Кто-то тебя приласкает?
Кто-то тебя приголубит?
Милой своей назовёт?..

«В голосе его, без пьяной мужицкой дикости, но и без лощёности, угадывался весь характер, вся его душа — приветная и уступчивая. Он давал рассмотреть всего себя оттого, что не было в нём хлама, темени, потайных закоулков. Полуприщуренный взгляд его, смягчённый временем, усталостью и тем пониманием жизни, которое является людям, познавшим ожесточение и смерть, пробуждал в людях светлую печаль, снимал с сердца горькую накипь житейских будней. Слушая Сергея Митрофановича, человек переставал быть одиноким, ощущал потребность в братстве, хотел, чтобы его любили и он бы любил кого-то».

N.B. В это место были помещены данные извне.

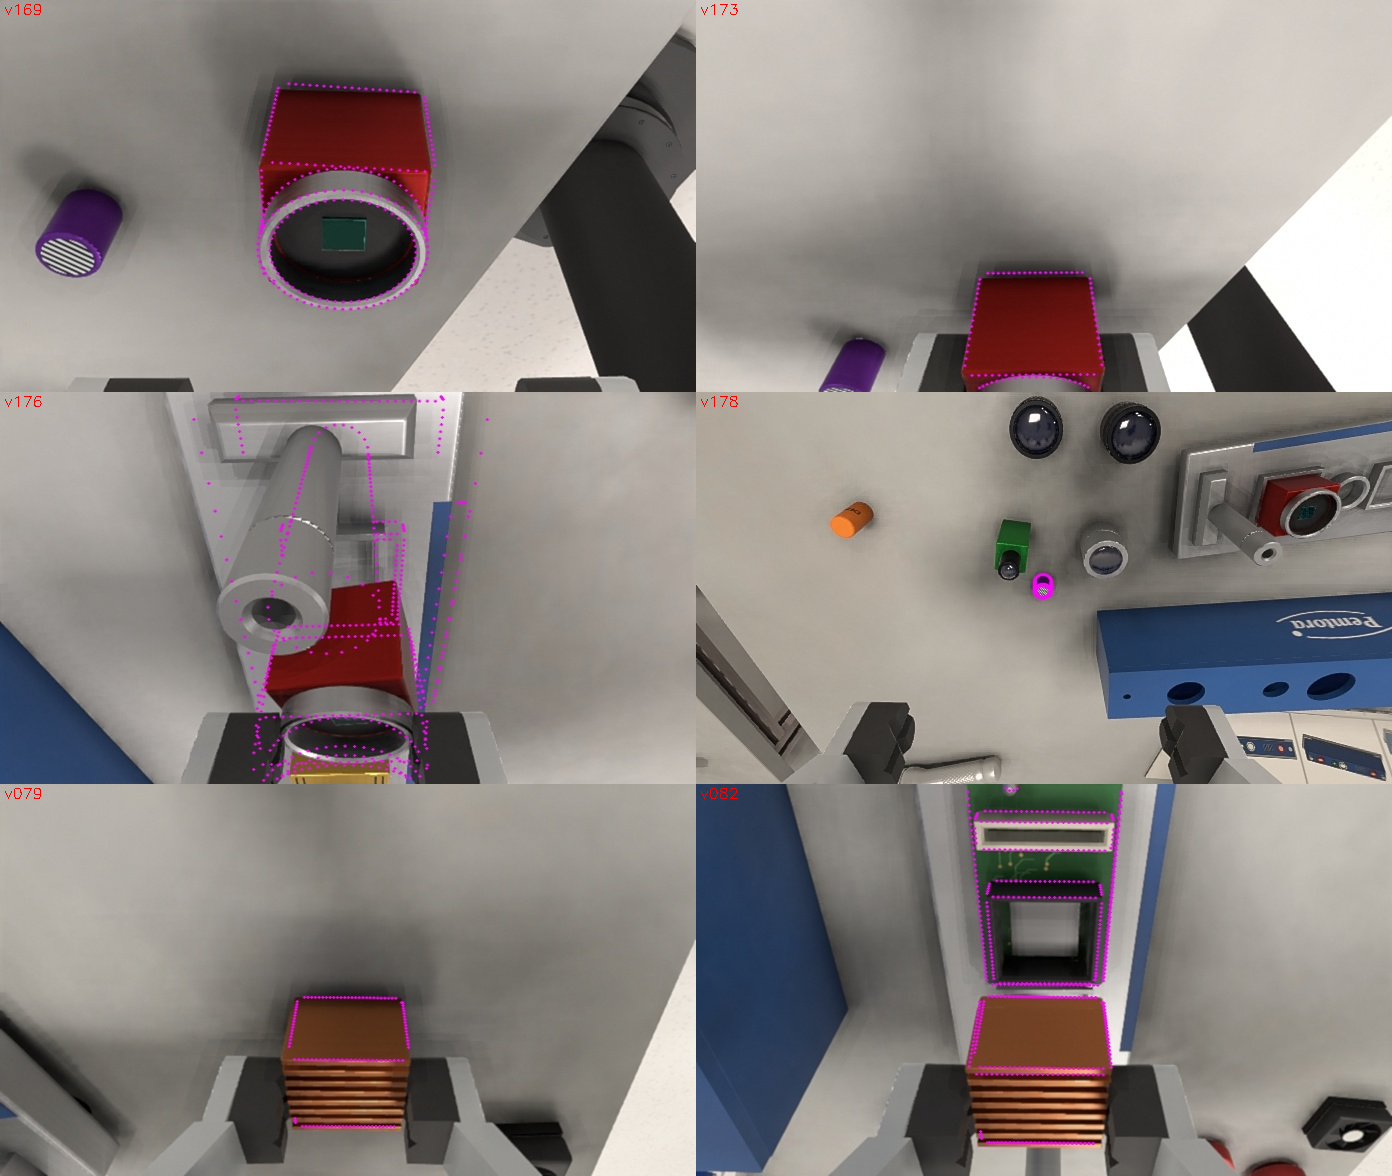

Я перечёл ещё раз и вздрогнул. Да ведь это же и есть сам Астафьев, каким я его тогда увидел и почувствовал! Это его личность, перенесённая в душевный портрет героя! Как это случилось, какой неожиданный импульс подтолкнул писателя вложить в черты любимого литературного героя свой характер, по крайней мере, часть его? Я не знаю. Думаю только, что воздействие духовного обаяния Астафьева, исходящего от него жизнеутверждающего света довелось испытать не мне одному.